U.S. Highway 19 Alternate (US 19 Alt.) is the 40.08 mi former section of US 19 from St. Petersburg to Holiday, Florida.

Beginning at the intersection of 4th Street North (US 92 and SR 687) and 5th Avenue North in St. Petersburg, it runs west of US 19 near the Gulf coast passing through the cities of Seminole, Clearwater, Dunedin, and Tarpon Springs before ending at US 19 in Holiday, Pasco County. It is also the unsigned State Road 595 (SR 595) throughout the entire route, and runs along much of the Pinellas Trail.

==Thomasville–Meigs business loop==

U.S. Highway 19 Business (US 19 Bus.) was a business route of US 19 that originally existed from Thomasville to Meigs, Georgia.
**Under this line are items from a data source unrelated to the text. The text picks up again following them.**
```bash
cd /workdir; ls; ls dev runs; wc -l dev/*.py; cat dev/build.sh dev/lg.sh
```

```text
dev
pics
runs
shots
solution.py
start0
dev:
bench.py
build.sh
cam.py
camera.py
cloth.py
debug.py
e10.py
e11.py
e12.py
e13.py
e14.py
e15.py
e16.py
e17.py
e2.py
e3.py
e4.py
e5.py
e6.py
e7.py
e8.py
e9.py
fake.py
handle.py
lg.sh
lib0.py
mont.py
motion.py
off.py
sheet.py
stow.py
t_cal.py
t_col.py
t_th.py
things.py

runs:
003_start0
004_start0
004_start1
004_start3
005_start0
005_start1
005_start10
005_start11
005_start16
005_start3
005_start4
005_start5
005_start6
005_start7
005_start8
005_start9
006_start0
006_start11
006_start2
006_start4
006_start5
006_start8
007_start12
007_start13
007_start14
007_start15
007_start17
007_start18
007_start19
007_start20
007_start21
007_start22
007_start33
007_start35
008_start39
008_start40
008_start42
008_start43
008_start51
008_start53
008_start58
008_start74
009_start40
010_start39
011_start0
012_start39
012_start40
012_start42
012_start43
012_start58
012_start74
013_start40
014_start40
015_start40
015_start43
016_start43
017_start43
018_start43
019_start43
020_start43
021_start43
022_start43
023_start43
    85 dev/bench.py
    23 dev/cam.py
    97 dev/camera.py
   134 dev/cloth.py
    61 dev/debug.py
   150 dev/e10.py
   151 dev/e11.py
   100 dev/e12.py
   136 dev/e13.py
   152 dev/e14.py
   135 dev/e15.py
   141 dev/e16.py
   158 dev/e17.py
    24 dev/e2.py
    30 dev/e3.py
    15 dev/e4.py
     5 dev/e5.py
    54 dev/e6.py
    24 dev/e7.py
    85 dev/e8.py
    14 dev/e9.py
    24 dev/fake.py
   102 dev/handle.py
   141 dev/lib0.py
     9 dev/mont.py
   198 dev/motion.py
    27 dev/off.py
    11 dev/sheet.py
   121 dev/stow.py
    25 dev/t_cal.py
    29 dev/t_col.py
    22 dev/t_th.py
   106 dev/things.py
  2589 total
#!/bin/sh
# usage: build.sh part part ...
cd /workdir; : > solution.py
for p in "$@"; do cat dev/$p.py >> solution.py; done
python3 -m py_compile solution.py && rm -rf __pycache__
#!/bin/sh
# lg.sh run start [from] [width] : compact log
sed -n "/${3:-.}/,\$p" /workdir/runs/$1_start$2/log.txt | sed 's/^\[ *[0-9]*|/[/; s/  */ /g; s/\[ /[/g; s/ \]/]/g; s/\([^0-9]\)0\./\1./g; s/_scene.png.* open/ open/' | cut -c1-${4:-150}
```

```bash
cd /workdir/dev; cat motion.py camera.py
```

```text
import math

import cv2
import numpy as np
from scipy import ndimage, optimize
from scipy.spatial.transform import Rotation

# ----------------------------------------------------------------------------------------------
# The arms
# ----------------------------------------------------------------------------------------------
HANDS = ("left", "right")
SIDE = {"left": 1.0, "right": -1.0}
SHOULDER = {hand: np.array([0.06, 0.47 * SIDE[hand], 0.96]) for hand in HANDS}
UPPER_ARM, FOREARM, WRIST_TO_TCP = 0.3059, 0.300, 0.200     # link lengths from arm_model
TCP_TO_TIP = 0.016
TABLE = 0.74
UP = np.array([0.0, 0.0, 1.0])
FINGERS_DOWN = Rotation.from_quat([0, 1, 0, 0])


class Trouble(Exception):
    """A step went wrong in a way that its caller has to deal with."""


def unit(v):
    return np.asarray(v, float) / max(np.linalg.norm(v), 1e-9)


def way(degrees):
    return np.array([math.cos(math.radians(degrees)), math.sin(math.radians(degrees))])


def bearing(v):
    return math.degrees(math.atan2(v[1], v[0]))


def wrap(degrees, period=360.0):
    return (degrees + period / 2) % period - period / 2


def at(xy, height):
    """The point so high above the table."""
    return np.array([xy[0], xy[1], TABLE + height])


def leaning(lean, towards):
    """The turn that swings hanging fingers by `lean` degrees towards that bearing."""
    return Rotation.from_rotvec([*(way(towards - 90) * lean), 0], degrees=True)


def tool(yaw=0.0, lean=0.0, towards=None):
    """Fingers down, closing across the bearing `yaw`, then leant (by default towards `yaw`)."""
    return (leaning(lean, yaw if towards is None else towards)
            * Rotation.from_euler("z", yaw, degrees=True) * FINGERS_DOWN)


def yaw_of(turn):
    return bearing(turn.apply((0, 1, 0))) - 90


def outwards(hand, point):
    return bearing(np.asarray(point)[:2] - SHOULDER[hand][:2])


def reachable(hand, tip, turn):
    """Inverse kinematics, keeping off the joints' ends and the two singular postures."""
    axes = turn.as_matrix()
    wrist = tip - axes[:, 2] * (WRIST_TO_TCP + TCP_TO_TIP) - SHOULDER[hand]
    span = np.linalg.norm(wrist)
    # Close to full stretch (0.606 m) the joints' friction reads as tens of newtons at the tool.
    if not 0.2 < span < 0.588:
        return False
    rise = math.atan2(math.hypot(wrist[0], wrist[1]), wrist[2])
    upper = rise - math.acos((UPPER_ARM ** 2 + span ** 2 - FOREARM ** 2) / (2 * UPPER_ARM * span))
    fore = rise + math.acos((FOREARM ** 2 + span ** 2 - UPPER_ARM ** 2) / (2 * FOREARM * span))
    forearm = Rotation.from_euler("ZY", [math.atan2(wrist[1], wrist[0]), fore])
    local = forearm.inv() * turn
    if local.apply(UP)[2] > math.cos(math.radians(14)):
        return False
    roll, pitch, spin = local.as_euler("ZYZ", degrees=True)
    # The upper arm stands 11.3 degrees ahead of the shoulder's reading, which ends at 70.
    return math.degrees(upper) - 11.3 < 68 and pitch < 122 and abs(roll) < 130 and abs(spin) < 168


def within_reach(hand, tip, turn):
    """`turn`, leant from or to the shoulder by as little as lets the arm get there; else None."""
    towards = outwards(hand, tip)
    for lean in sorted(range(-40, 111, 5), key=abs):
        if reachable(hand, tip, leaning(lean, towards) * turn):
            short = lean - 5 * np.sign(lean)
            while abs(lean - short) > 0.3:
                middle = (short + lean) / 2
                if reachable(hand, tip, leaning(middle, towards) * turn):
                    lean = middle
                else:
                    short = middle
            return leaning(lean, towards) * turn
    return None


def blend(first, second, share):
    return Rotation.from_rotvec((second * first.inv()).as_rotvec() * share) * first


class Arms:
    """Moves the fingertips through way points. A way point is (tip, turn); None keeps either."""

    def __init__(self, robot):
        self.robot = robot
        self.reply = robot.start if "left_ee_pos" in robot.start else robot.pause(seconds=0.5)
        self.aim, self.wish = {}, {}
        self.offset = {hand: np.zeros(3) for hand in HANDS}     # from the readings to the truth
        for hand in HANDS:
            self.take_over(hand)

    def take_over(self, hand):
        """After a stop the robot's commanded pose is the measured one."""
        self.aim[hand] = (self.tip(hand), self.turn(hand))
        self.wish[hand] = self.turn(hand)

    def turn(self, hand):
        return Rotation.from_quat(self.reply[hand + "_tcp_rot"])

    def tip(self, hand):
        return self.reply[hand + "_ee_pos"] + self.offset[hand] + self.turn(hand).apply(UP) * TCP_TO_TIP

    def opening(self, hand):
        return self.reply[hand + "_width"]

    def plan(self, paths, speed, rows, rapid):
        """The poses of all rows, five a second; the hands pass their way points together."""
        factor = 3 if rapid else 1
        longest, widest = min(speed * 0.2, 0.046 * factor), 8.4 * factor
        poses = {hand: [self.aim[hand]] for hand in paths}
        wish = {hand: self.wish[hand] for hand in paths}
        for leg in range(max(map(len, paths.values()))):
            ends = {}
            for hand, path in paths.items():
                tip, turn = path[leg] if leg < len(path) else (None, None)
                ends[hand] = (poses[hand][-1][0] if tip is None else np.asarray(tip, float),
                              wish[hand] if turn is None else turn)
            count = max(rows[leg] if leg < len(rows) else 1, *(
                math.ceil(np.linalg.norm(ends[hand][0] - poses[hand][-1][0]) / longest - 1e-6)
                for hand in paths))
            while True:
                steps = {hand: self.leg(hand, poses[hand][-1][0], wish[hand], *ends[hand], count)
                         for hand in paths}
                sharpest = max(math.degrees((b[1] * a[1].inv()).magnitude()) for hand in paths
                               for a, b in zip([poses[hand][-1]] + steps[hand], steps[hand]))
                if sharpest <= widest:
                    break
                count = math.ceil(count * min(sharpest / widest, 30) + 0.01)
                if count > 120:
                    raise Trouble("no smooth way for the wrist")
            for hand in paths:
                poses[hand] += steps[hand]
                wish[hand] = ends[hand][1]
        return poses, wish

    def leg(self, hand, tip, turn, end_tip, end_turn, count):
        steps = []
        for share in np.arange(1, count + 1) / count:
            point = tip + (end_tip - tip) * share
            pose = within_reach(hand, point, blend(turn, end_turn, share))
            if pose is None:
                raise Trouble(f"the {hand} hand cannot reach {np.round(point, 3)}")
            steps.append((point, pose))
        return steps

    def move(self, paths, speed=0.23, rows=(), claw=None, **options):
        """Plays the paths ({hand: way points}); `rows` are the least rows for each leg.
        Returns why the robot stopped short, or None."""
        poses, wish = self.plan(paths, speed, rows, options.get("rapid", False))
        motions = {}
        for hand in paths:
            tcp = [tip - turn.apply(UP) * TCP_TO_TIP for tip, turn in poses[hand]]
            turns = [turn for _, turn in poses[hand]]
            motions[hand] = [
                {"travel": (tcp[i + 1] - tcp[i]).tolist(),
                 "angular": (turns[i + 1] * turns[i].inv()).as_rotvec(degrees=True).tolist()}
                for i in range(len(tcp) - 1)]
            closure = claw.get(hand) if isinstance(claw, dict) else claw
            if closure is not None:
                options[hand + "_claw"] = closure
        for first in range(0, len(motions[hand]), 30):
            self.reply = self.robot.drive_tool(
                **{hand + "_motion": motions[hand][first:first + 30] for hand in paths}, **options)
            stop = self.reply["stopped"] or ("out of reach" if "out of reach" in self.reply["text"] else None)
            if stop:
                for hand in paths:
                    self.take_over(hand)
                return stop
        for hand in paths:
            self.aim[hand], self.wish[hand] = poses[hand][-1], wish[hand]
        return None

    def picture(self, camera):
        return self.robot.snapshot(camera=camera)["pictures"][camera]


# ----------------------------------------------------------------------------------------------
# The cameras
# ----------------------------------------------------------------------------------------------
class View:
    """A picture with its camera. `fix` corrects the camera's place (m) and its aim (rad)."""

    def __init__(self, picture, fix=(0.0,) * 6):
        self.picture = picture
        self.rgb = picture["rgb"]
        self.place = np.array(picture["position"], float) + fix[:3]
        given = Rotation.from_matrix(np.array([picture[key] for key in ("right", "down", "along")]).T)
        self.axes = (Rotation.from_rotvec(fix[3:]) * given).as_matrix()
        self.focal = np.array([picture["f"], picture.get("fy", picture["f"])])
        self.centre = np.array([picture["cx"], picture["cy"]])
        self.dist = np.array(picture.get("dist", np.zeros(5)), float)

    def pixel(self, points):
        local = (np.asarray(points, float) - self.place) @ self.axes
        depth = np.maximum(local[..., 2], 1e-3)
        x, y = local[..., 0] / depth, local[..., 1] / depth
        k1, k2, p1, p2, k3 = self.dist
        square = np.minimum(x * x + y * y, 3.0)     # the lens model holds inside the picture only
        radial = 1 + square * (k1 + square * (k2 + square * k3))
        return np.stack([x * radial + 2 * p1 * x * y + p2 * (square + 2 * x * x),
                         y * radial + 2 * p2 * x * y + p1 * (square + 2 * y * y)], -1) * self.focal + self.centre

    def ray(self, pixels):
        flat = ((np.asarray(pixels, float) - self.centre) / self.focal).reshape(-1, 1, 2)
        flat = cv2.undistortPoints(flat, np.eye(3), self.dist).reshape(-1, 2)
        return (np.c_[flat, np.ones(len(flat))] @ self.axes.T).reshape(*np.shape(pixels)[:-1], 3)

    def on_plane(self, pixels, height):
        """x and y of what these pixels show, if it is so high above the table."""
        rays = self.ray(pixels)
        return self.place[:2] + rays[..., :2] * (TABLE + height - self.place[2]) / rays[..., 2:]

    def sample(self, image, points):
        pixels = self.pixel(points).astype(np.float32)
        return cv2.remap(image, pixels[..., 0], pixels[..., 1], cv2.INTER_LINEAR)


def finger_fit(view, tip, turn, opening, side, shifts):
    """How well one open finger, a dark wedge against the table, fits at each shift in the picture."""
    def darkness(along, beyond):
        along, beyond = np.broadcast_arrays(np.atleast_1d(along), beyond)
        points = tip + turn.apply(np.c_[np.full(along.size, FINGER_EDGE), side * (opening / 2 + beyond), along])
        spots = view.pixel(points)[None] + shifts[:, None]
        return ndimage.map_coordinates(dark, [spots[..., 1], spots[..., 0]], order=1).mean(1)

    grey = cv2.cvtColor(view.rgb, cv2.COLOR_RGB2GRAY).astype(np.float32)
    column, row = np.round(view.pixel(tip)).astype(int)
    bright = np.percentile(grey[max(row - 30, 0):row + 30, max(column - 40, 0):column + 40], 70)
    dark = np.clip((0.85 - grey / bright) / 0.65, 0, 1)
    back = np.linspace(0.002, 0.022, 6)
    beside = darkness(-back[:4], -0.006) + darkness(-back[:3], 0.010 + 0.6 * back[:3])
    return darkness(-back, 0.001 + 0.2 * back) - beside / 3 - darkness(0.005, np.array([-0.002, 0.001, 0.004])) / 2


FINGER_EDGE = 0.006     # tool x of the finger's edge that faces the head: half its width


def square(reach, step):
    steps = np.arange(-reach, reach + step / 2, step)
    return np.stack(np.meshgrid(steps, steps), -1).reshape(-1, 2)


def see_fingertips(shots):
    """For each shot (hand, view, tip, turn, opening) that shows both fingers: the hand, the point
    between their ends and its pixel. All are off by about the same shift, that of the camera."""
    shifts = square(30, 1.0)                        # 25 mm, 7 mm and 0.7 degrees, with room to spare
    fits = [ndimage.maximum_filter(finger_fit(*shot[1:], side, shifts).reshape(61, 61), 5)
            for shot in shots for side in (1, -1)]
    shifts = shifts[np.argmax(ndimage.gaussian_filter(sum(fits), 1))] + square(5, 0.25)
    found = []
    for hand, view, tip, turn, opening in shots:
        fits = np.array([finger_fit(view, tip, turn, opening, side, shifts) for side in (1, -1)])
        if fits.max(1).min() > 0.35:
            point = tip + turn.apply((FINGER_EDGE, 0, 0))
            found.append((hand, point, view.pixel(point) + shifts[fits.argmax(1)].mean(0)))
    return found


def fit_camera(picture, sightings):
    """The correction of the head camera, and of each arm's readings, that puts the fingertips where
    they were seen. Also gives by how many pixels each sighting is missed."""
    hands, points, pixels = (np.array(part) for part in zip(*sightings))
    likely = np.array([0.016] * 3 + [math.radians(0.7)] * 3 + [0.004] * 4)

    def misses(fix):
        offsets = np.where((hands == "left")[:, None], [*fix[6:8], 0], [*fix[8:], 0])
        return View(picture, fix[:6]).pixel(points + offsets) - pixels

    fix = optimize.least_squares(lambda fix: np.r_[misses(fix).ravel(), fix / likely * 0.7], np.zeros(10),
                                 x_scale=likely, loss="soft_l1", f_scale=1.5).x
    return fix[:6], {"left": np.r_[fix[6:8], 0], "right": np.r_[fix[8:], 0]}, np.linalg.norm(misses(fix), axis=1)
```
The roadway that would eventually become US 19 Bus. was established at least as early as 1919 as part of State Route 3 (SR 3) between the two cities. By the end of 1926, two segments of the highway had a "completed hard surface": a segment in the northern part of Thomasville and from approximately Ochlocknee to Meigs. A segment north-northwest of Thomasville had a "sand clay or top soil" surface. By the end of 1929, US 19 was designated on the then-current highway from Thomasville to Meigs.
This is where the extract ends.